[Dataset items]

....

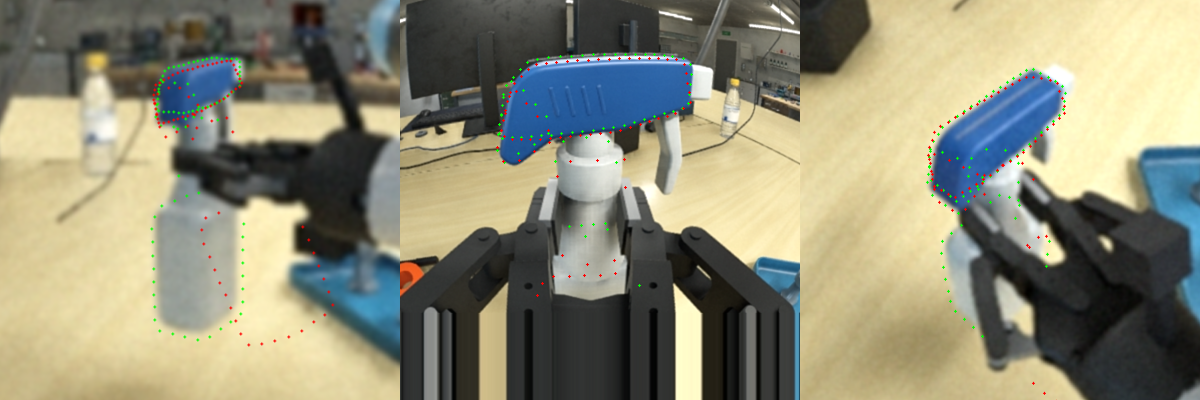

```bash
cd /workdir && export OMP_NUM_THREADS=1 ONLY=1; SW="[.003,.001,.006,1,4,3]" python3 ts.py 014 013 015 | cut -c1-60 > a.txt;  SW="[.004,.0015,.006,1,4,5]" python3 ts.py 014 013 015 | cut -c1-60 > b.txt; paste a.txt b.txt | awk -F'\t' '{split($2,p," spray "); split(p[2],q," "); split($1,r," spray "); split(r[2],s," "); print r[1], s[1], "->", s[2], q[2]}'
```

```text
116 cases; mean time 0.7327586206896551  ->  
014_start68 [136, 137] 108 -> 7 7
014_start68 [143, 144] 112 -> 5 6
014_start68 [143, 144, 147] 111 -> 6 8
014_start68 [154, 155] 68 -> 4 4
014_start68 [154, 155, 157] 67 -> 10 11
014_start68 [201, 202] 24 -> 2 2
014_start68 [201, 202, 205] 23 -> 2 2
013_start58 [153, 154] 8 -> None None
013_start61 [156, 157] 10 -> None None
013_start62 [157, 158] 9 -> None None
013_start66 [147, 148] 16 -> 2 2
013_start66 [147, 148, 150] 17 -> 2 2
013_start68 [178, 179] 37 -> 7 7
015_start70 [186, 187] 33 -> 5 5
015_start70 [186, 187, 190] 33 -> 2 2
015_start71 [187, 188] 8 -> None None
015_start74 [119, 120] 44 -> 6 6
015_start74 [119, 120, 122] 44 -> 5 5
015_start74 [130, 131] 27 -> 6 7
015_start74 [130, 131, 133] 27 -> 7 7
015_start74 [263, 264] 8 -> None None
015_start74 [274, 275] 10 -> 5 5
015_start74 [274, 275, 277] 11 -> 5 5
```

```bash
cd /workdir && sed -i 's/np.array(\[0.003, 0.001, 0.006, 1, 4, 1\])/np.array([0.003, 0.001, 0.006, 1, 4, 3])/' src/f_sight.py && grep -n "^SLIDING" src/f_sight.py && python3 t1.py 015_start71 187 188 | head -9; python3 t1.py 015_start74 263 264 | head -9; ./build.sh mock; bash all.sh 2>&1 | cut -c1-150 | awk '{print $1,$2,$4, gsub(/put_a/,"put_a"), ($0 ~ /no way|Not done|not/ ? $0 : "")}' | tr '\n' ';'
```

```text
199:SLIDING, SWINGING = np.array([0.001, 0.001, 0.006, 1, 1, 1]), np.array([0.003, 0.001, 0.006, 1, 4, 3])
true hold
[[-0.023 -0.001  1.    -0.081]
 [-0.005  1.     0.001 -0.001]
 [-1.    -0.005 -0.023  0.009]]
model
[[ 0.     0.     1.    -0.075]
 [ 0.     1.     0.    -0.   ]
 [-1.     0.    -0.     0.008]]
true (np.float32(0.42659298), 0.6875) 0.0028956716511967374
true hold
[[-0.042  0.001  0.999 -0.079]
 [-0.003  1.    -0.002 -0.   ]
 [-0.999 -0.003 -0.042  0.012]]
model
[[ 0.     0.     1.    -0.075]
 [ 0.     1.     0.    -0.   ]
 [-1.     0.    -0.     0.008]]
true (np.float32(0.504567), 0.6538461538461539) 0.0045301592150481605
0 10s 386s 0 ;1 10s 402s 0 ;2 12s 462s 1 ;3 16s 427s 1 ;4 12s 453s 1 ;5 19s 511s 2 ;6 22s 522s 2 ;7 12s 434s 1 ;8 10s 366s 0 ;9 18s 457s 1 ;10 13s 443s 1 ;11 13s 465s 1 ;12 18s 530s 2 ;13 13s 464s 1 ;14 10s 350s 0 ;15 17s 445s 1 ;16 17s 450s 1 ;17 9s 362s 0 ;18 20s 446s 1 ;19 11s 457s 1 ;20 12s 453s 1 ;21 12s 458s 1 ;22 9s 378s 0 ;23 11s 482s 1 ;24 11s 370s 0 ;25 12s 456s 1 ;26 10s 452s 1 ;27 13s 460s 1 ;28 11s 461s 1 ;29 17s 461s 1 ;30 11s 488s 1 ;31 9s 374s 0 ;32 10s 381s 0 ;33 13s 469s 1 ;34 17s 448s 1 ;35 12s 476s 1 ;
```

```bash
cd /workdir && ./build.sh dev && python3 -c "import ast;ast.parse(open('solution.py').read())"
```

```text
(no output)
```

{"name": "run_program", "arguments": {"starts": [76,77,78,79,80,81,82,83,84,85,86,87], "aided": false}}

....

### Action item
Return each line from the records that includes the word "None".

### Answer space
013_start58 [153, 154] 8 -> None None
013_start61 [156, 157] 10 -> None None
013_start62 [157, 158] 9 -> None None
015_start71 [187, 188] 8 -> None None
015_start74 [263, 264] 8 -> None None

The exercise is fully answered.